Safe & Sound

Updated: Jul 15, 2021

My sheep listen to my voice; I know them, and they follow me. I give them eternal life, and they will never perish. No one can snatch them away from me, ...”

John 10:27-28





Let’s face it . . . sometimes life just isn’t fair. Regardless of how hard we try to do the right thing, there are times when we are profoundly impacted by other people’s choices. As much as we wish we could be an island at times—totally in control of our own journey and destination—we’re not. On occasion we feel under attack by people who are trying to hurt us, and other times we just get caught up in someone else’s mistake. Regardless of the motive or lack of one, the pain is real.


The death of someone close to us can feel like we’ve taken a knife to the chest. Tragedy can knock us off our feet and steal our very breath. My friends who have suffered the loss of a spouse or child tell me that the pain is indescribable; the death leaves an enormous hole in your heart that only God by His grace can ever heal.


But what if that individual chose to take their own life? What if they made this decision knowing that you would be left to pick up the pieces? How do we even process this crushing anguish?


To add in injury to insult, there is an erroneous and hurtful philosophy that suicide is a mortal sin and everyone who takes their own life goes to hell. To be clear, the idea that everyone who commits suicide goes to hell is NOT supported by scripture and we’ll discuss why. I recognize that the topic of suicide is extremely delicate and deserves to be treated with the highest level of sensitivity. Please understand that it’s not my intention to reopen any wounds but would like to offer some hope to those of us left behind.


Below are three reasons to dispute this common, but erroneous, teaching:


1. It’s how you live, not how you die, that determines your destiny.
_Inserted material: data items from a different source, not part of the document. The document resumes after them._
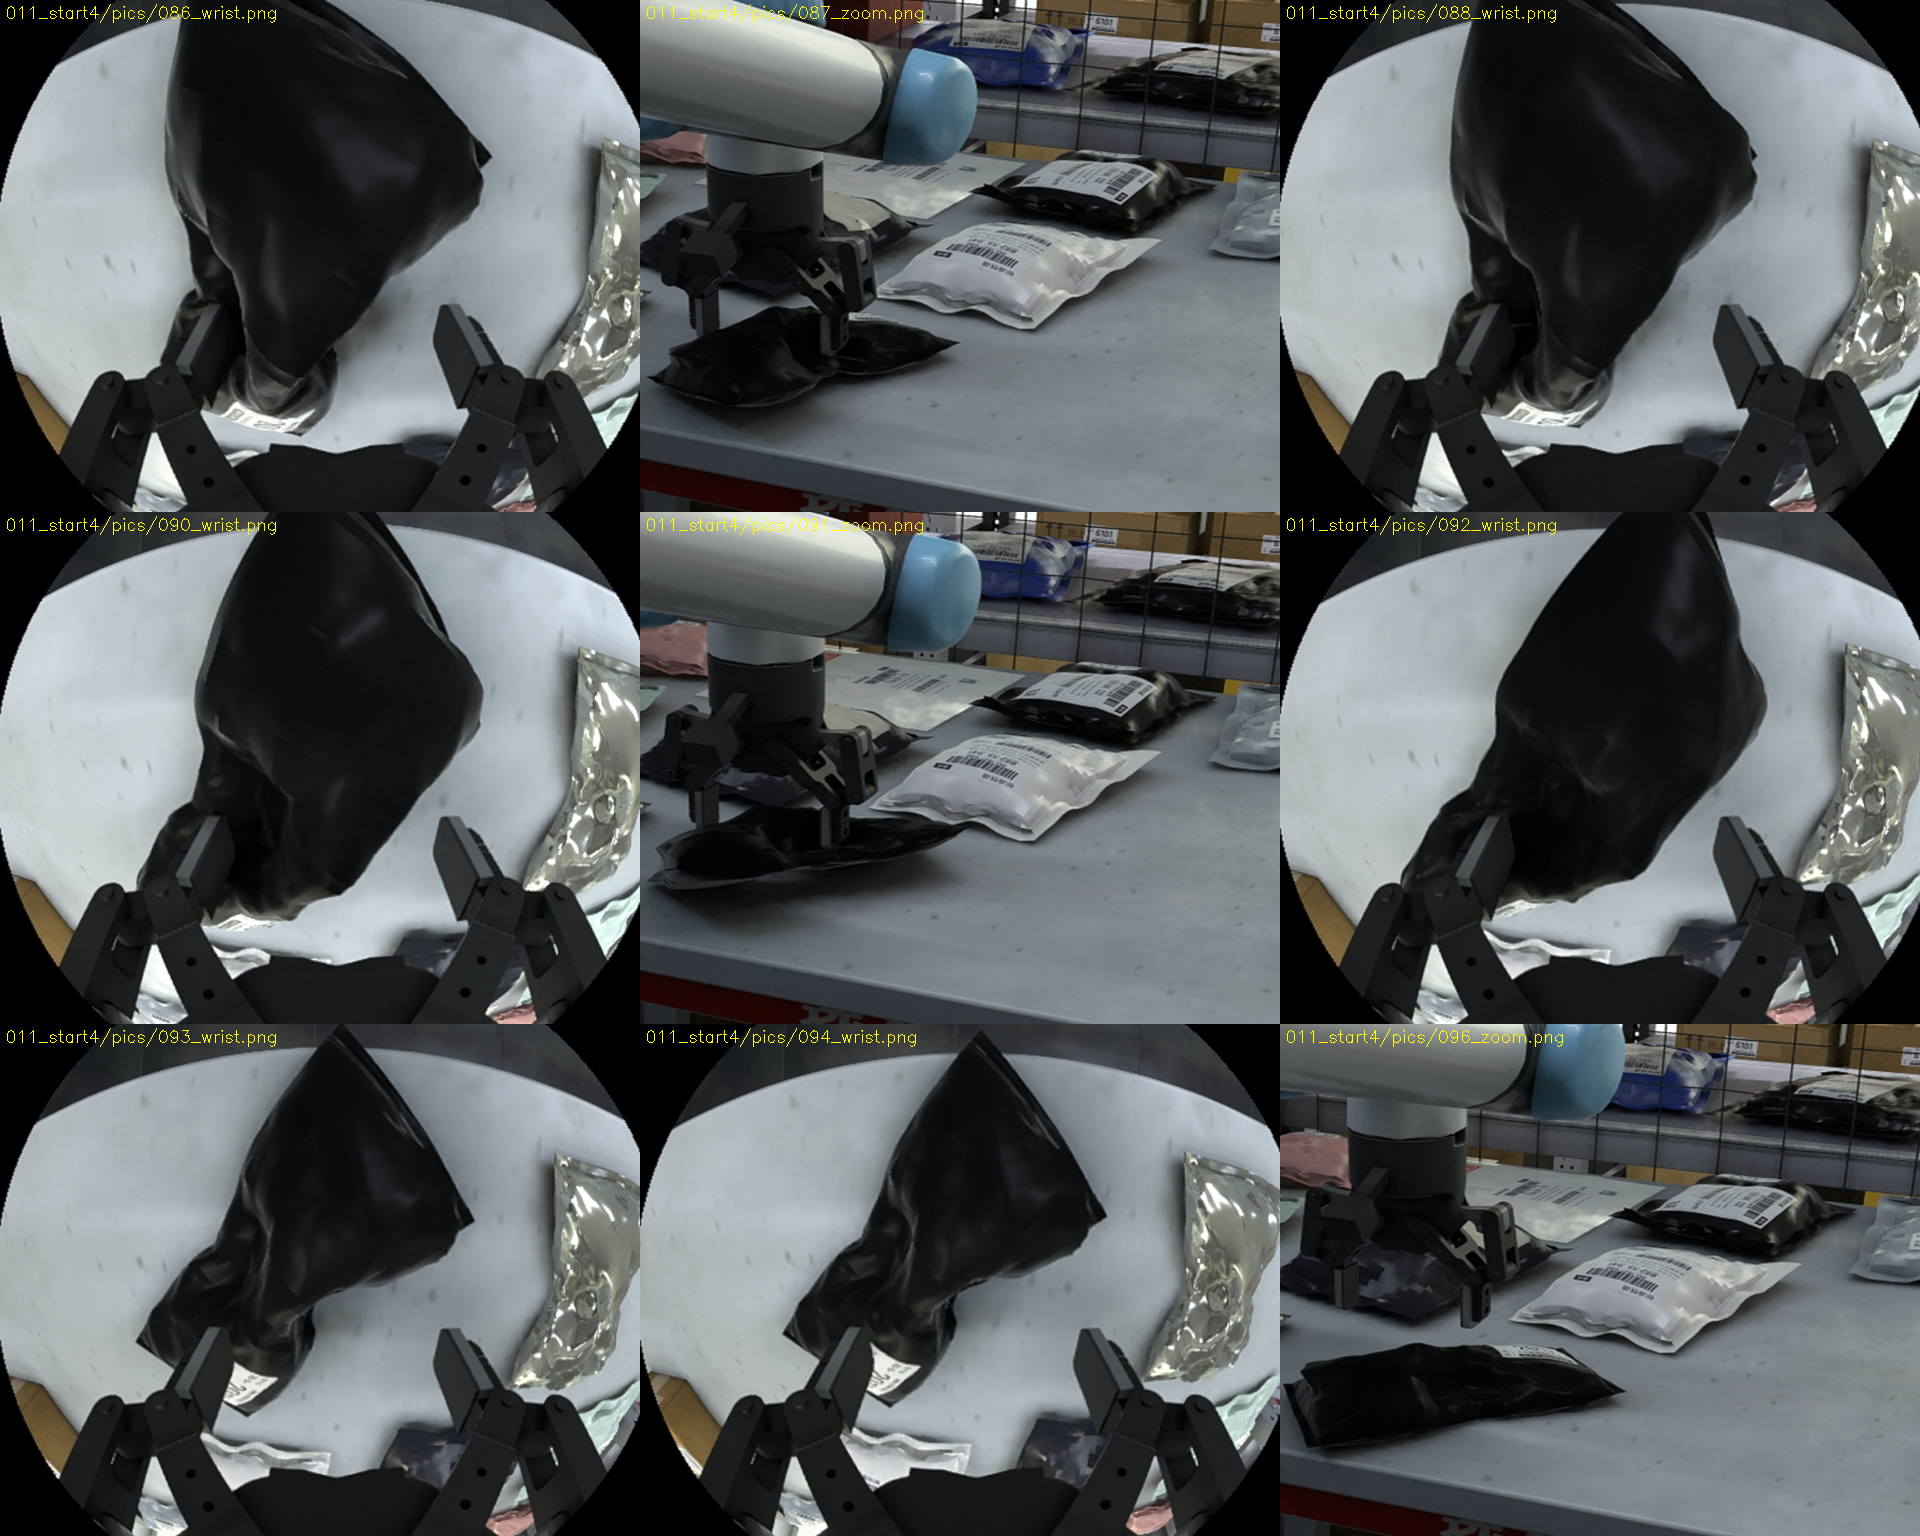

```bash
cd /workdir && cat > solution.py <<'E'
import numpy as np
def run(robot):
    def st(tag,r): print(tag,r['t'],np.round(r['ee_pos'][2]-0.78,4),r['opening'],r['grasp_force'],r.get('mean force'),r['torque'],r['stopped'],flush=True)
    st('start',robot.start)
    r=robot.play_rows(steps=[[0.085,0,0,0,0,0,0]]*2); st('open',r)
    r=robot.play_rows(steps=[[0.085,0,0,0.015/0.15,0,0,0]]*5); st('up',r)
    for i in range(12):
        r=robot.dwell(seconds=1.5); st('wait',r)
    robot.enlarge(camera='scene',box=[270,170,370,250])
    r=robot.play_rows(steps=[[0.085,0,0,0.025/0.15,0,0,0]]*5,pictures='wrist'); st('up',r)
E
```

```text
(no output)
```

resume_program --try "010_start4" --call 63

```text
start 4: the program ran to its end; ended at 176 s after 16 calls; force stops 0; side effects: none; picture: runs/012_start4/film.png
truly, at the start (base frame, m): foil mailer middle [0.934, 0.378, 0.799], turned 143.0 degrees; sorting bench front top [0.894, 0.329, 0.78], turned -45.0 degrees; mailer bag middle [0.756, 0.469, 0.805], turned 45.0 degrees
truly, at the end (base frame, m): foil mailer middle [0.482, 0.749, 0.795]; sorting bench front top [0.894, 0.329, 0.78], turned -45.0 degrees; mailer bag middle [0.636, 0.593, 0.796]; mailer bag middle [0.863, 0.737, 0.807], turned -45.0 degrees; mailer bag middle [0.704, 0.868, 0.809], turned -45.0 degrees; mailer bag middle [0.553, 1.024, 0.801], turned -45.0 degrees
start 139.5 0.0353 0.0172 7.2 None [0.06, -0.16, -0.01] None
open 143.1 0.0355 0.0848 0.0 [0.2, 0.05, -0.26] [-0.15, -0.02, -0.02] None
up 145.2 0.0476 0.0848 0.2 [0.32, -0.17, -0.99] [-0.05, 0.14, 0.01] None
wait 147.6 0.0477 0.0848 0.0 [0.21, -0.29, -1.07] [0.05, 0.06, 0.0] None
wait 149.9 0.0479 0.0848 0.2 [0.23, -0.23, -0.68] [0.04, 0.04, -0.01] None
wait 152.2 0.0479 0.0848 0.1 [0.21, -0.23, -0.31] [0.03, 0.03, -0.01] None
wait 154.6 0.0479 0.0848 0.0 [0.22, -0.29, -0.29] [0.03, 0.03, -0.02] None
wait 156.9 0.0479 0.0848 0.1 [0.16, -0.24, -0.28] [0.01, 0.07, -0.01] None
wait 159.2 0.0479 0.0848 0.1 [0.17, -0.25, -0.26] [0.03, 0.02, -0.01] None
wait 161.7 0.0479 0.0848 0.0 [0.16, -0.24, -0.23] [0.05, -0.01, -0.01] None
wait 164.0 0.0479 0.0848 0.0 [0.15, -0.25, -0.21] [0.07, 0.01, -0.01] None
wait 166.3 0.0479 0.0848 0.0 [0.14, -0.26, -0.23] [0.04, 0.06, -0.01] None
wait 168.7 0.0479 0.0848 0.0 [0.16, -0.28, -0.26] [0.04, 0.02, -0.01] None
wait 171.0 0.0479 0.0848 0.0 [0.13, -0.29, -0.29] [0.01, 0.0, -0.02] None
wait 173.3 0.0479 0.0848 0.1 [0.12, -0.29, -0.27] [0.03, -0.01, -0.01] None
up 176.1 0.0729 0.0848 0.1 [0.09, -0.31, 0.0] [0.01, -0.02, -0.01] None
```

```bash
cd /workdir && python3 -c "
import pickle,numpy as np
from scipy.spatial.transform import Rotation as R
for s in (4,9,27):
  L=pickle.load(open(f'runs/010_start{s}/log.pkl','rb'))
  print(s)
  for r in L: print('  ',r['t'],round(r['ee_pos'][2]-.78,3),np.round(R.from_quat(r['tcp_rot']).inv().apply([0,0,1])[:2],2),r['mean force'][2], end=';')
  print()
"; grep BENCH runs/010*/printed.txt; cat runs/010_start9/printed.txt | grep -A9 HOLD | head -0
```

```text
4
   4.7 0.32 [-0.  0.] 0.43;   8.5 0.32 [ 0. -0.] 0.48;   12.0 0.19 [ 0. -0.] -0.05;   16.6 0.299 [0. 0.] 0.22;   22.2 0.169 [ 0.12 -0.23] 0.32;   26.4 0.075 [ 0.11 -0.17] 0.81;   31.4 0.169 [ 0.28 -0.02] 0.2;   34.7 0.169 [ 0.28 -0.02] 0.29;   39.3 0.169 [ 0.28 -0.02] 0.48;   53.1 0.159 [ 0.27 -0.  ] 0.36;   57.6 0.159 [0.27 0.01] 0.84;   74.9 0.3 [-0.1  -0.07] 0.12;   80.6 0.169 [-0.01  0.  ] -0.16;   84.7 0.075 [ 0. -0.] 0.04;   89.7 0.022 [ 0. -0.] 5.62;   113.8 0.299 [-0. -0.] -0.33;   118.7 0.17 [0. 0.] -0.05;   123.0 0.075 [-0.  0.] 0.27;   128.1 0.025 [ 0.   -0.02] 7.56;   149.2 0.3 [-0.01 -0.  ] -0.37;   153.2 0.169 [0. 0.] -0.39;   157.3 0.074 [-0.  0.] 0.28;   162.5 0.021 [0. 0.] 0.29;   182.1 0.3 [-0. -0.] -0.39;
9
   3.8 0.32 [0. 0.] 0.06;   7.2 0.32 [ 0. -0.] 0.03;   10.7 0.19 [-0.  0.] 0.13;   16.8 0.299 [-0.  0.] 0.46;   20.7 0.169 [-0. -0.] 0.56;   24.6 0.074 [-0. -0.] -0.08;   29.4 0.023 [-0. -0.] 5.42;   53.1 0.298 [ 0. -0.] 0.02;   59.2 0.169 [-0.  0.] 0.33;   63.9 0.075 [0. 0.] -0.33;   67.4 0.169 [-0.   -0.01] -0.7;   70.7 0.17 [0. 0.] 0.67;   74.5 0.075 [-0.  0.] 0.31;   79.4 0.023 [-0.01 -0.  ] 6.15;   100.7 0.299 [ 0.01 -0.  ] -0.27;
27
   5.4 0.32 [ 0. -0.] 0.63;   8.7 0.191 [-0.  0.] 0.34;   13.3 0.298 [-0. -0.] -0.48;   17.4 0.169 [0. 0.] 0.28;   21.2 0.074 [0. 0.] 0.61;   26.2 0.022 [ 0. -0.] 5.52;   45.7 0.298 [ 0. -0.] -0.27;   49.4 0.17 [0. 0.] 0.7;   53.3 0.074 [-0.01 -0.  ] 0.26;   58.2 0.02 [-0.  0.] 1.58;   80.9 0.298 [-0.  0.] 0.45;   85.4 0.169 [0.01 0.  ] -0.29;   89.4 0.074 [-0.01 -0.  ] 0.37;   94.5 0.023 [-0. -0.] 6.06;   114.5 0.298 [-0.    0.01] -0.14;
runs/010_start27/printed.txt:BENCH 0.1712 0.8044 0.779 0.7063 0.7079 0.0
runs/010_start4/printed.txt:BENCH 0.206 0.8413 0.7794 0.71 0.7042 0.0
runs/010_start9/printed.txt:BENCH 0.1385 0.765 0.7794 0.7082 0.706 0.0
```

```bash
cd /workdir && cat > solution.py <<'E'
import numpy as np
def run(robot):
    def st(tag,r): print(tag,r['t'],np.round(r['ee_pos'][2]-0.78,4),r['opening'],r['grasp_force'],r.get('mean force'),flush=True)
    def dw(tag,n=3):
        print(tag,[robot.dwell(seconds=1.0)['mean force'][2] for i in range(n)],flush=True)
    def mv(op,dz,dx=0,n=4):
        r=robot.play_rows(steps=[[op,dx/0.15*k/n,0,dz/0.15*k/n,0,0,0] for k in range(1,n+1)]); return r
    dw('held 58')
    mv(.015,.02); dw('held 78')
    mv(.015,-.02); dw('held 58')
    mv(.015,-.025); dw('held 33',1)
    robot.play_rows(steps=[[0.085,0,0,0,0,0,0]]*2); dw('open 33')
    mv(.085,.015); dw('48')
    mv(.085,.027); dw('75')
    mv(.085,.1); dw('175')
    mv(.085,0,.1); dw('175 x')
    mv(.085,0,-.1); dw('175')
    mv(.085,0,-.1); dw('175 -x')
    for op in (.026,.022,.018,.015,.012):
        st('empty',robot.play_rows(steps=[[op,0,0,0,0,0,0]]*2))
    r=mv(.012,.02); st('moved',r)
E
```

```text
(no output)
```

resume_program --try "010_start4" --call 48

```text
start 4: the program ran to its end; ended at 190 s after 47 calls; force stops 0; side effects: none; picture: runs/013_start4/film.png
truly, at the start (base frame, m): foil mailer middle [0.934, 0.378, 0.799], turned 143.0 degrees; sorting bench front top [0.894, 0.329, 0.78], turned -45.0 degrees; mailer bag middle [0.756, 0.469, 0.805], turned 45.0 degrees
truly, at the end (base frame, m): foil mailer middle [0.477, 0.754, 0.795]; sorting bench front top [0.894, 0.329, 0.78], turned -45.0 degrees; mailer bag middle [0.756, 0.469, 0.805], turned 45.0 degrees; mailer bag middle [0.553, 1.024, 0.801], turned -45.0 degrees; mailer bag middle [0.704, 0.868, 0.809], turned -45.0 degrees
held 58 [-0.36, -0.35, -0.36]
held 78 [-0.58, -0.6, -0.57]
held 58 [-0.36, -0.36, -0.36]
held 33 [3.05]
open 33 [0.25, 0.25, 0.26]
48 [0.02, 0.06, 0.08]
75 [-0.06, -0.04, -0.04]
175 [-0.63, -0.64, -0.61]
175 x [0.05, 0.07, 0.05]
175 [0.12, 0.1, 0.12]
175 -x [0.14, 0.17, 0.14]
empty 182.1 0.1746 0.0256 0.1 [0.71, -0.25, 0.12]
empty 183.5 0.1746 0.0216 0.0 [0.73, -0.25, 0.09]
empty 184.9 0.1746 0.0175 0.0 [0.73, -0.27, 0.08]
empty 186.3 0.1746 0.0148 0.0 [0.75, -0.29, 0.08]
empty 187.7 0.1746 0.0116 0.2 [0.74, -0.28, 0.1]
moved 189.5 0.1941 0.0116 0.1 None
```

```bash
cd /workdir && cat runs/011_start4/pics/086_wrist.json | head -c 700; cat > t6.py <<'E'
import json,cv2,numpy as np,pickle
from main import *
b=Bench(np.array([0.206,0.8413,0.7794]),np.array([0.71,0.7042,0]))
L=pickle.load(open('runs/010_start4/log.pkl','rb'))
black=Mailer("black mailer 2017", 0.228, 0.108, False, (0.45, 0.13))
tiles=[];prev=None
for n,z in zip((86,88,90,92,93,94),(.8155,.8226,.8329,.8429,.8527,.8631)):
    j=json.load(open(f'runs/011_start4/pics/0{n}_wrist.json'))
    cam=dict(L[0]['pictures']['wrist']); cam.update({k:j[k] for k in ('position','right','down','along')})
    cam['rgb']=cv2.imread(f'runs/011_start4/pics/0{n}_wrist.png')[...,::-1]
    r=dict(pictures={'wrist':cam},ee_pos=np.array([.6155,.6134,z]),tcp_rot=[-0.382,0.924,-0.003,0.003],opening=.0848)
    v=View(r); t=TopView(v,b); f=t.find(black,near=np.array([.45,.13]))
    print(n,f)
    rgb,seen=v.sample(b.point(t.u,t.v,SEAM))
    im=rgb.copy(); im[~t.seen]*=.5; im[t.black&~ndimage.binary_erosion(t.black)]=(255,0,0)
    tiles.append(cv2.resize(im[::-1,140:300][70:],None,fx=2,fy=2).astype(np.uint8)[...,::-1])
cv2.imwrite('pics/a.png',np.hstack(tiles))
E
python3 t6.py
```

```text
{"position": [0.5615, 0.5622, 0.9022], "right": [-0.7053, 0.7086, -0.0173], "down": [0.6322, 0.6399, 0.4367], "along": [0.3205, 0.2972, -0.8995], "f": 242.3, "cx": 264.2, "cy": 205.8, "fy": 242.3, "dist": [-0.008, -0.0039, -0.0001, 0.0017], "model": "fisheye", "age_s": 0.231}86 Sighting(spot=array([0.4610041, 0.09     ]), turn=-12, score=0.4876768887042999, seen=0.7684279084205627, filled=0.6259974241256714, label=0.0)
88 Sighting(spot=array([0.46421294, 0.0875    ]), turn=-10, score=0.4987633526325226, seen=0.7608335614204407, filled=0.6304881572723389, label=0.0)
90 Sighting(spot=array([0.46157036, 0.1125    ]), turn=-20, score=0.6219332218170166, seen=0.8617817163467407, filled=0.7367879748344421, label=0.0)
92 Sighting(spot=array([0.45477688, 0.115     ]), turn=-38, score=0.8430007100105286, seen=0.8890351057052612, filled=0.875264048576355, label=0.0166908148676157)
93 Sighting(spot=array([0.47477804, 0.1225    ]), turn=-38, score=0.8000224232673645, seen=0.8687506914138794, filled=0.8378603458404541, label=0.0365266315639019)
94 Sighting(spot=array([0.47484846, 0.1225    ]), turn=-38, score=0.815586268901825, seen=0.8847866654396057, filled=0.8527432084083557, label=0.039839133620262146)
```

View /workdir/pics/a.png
Salvation is a free gift that Jesus procured for us by willingly suffering and dying a criminal’s death so that we didn’t have to. The Bible records the only requirements needed to take custody of this gift: “If you declare with your mouth, ‘Jesus is Lord,’ and believe in your heart that God raised him from the, you will be saved.” Period. Ephesians 2:8 assures us that we can’t earn it by our actions, and as a result, we can’t forfeit it by our actions. This gift is only God’s to give and take away.


To go a step further, there’s nothing in scripture that tells us that how we die will change anything about the way we lived. I remember a funny story my dad told us (funny in retrospect, anyway) about when he wrecked his motorcycle on his way to Montana. He lost control of his bike on Rt. 70 near Fort Dodge, Iowa and nearly died. Fortunately, he didn’t break any bones that time, but he did lose some skin. He later told us that he could feel his face scraping across the pavement (yikes!). In my dad’s charming but brutally honest way he reminisced that he was really glad that he didn’t die that day because his last words would have been, “Oh, shit!”


2. Murder isn’t the unforgiveable sin.

Regardless of what some well-meaning religious scholars have said, murder is not the unforgiveable sin. To be clear, all sin—or deviation from God’s natural order as outlined in the Creation account, the Ten Commandments in Exodus 10 and other teachings throughout scripture—is wrong and we will pay the consequences. In fact, everyone will need to give an account for ourselves when we die (Romans 14:12). There is a price to pay for committing an act of violence against yourself. However, the Bible is clear that salvation is a gift from God, and it can’t be stolen. He keeps those who love Him safe and sound.


How do we know that God can and does forgive even horrific acts such as murder? Luke 23:34 tells us that when Jesus was dying, He prayed for the men who were trying to kill Him! He knew they didn’t even know that they needed forgiveness, so he asked for it on their behalf.


3. God is closest to us when we’re broken.

To be certain, some individuals who commit suicide will go to hell—a place described in the Bible as a furnace of fire where there will be crying and gnashing of teeth (Matthew 13:42). Tragically, some lost souls are so hell-bent on destroying themselves and others that nothing will get in their way. But, as mentioned earlier, their demise is sealed by their life, not just their death.


But this isn’t true for everyone. I wouldn’t pretend to know what is in the mind of someone hurting so badly that they would take their own life, only God knows. But this is certain: He is closest to us when we are broken. Psalm 34:18 says, “The Lord is close to the brokenhearted; He rescues those whose spirits are crushed.” In fact, Jesus never rejected anyone in pain or need. And even when we don’t feel close to God, He hasn’t left.


In conclusion, it’s how we live—and not how we die, thankfully—that will determine where we will spend all of eternity. The good news is that if you are reading this, you still have the opportunity to choose where YOU will spend the next life. I encourage you to make a choice today to accept God’s gift to you, because we aren’t guaranteed tomorrow.


If this finds you in a dark place where you have considered ending your own life . . . please, please know that you are not alone. Reach out to those who love you and care about you, and this includes me. Don’t resort to a permanent solution for a temporary problem.